By Tech. Sgt. Matt Davis
| 51st Fighter Wing Public Affairs | Oct. 3, 2019
Capt. Christopher Ng, 51st Medical Operations Squadron general surgeon, left, and Tech. Sgt. Joshua Crook, 51st MDOS noncommissioned officer in charge of ambulance services, middle, are advised by an instructor from the Minnesota Air National Guard’s 109th Aeromedical Evacuation Squadron during a two-day Tactical Combat Casualty Care training course on Sept. 25, 2019, at Osan Air Base, Republic of Korea. TCCC is a joint training course that provides medical personnel with capabilities to serve in hostile combat conditions. (Photo by U.S. Air Force photo by Tech. Sgt. Matt Davis)
OSAN AIR BASE, Republic of Korea -- Medics from the 51st Medical Group participated in multiple two day Tactical Combat Casualty Care training courses recently at Osan Air Base, Republic of Korea. TCCC is a joint training course that provides medical personnel with capabilities to serve in hostile combat conditions.

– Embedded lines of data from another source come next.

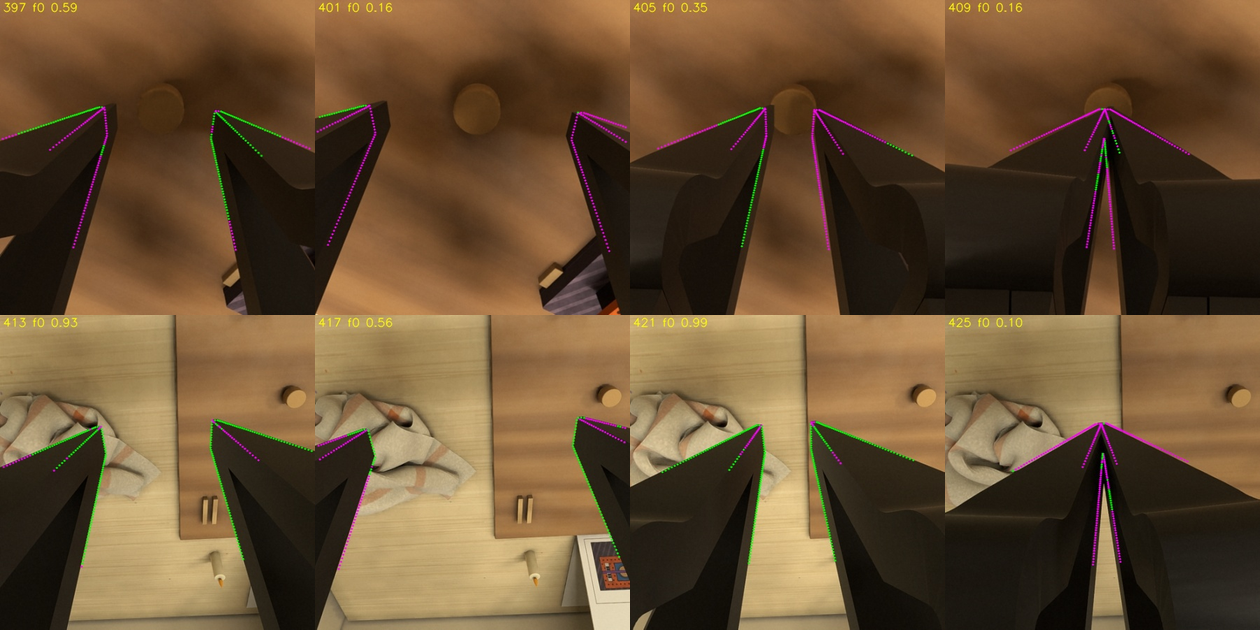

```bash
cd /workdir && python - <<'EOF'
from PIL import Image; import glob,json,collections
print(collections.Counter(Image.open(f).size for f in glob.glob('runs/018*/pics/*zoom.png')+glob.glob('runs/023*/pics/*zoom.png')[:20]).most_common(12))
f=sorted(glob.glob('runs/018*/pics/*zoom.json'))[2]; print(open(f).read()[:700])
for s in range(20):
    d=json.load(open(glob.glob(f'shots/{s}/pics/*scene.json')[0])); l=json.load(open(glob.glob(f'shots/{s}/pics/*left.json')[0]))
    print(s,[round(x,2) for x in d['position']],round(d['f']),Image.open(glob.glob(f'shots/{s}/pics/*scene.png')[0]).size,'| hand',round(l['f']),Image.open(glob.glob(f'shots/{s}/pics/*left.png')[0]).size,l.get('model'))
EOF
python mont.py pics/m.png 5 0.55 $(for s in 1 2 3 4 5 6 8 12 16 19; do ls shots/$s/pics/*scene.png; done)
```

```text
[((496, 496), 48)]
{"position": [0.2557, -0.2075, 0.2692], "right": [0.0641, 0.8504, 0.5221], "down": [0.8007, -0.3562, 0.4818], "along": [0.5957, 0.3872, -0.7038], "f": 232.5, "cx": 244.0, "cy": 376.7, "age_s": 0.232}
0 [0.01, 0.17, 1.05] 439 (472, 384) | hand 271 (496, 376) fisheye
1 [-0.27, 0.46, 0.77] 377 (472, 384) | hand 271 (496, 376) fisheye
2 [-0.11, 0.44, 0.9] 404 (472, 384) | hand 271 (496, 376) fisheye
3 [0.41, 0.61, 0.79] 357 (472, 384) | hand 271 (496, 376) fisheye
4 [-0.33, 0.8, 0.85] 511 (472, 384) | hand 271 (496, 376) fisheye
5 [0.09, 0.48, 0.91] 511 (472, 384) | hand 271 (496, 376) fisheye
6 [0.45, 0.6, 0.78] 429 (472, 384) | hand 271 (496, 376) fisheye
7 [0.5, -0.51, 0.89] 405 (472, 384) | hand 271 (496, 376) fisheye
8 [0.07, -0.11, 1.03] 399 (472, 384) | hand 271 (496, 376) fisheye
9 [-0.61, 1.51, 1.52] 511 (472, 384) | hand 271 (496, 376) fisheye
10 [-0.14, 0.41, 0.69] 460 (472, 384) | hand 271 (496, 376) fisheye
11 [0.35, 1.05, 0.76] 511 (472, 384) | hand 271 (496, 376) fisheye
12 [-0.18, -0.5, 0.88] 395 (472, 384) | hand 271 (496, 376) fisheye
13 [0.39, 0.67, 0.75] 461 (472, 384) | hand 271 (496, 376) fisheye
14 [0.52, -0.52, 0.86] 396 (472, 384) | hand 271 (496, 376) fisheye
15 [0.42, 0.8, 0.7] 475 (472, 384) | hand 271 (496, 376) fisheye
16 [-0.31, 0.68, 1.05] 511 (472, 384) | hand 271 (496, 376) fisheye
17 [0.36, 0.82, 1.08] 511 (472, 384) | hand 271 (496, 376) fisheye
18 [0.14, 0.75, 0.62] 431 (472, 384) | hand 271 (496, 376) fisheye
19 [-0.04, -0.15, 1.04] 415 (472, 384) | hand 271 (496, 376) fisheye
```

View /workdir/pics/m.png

The training is part of an Air Force-wide initiative to better prepare medics to serve in a variety of environments and mission conditions to better support the warfighter. Part of the initiative is to eventually phase out the current Self Aid and Buddy Care Program for all Airmen and implement TCCC as the standard.
“TCCC allows medics to deliver care in the combat environment with the intent of saving lives by utilizing critical medication and treatment protocols,” said Master Sgt. Aaron Roberts, 51st MDG primary care flight chief. “It is also mandated as part of our Air Force Comprehensive Medical Readiness Program to ensure we are trained appropriately.”
Team Osan medics spent the first day of training in a classroom setting learning advanced skills in battlefield medical care. Day two allowed medics to apply these techniques during simulated care-under-fire scenarios, while also learning how to shoot, move and communicate while treating patients in a hostile environment.
Instructor teams from the Minnesota Air National Guard’s 109th Aeromedical Evacuation Squadron helped 51st MDG medic through each training scenario. Once a scenario was completed, the training cadre worked with each team to critique decisions made in the field.
“The most rewarding part of this training is being able to operate at the pinnacle of my scope practice,” Roberts said. “Additionally, being challenged to navigate and treat patients in environments and circumstances that I have never been exposed to.”
According to Air Force Surgeon General Public Affairs, the lessons developed in the course are battle-proven tactics currently used downrange in deployed locations.
“It’s important for Air Force medics to get this type of training to save lives. If this evidence-based training is standardized and taught to all warfighters, it could prevent needless deaths on the battlefield,” Roberts said.